The first casts of the forms of Pompeian victims of the AD 79 eruption of Mt Vesuvius were successfully achieved under the directorship of Giuseppe Fiorelli in 1863. To date, 104 individuals have been cast by restorers and archaeologists during the course of excavation. The methods used to obtain these casts were not well documented. It was always assumed that plaster or lime cement was merely poured into voids which preserved the impression of organic remains buried in the ash that covered the site during the catastrophe. It was also assumed that the undisturbed skeletal remains of victims were encased within the casts. The initial aim of the Pompeii Cast Project was to study these bones to build on and test the results of an earlier study of the large sample of Pompeian human remains that were disarticulated by post-excavation activities. Apart from providing information about the people who did not manage to escape the eruption, the project aimed to challenge previous interpretations of the lives and activities of these victims that were solely based on superficial inspection and circumstantial evidence.

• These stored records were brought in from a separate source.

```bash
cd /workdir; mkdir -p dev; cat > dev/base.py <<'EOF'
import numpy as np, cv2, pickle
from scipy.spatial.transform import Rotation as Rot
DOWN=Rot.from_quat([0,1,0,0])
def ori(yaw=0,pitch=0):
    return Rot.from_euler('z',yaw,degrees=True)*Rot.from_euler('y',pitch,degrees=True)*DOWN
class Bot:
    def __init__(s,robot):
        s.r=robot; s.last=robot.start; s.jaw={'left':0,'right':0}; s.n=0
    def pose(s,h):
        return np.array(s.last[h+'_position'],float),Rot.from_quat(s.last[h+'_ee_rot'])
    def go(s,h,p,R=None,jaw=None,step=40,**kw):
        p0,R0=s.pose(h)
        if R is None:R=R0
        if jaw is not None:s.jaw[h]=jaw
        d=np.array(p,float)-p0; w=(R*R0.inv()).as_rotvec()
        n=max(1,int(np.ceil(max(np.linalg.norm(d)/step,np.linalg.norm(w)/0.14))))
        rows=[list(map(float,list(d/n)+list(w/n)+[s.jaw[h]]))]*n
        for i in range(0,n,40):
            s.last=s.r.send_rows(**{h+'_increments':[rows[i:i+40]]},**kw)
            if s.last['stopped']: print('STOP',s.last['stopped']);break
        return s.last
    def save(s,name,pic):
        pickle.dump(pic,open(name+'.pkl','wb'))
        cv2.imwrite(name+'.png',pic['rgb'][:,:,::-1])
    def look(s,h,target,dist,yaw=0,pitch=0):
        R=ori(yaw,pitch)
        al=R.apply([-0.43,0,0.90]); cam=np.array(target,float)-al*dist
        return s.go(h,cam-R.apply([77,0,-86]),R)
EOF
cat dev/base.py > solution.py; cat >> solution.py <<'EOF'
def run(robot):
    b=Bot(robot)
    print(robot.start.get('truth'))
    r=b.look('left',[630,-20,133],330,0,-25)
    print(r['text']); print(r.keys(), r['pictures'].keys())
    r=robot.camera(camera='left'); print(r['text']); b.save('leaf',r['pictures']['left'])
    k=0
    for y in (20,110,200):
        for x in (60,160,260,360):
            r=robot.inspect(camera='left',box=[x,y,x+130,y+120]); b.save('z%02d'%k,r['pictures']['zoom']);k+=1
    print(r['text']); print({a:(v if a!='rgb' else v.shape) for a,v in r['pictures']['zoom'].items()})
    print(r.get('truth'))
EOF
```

Twenty-six casts were subjected to CT scanning or X-ray analysis in 2015. The results were unexpected. It was clear that the casts had been considerably manipulated. Bones were often removed prior to casting, and other elements had been introduced. This ongoing project has now been expanded to establish how these casts were achieved, to better understand nineteenth- and twentieth-century archaeological and restoration practice.

I primi calchi delle vittime pompeiane dell'eruzione del Vesuvio del 79 d.C. furono realizzati con successo sotto la direzione di Giuseppe Fiorelli nel 1863. Ad oggi, 104 individui sono stati fatti oggetto di calco negli scavi da restauratori e archeologi. I metodi utilizzati per ottenere questi “calchi” non sono stati sempre ben documentati. Si è sempre pensato che gesso o malta cementizia fossero semplicemente versati nei vuoti che avevano conservato l'impronta di resti organici, sepolti nella cenere che aveva ricoperto il sito durante la catastrofe. Si è anche dato per scontato che i resti scheletrici delle vittime fossero racchiusi all'interno dei calchi. Lo scopo iniziale del Pompeii Cast Project era quello di studiare queste ossa per incrementare e testare i risultati di uno studio precedente condotto su una grande quantità di resti umani pompeiani, disarticolati dalle attività successive allo scavo. Oltre a fornire informazioni sulle persone che non riuscirono a sfuggire all'eruzione, il progetto mirava a mettere in discussione le precedenti interpretazioni delle vite e delle attività di queste vittime che si erano basate esclusivamente su analisi superficiali e prove circostanziali.

Nel 2015 ventisei modelli sono stati sottoposti a scansione TC o ad analisi a raggi X. I risultati sono stati inaspettati. È ora chiaro che i calchi sono stati notevolmente manipolati. Le ossa sono state spesso rimosse prima della gettata e altri elementi sono stati introdotti nelle cavità. Questo progetto, ancora in corso, è stato ora ampliato per stabilire le modalità con cui i calchi sono stati ottenuti e per comprendere meglio le pratiche archeologiche e di restauro in uso nei secoli XIX e XX.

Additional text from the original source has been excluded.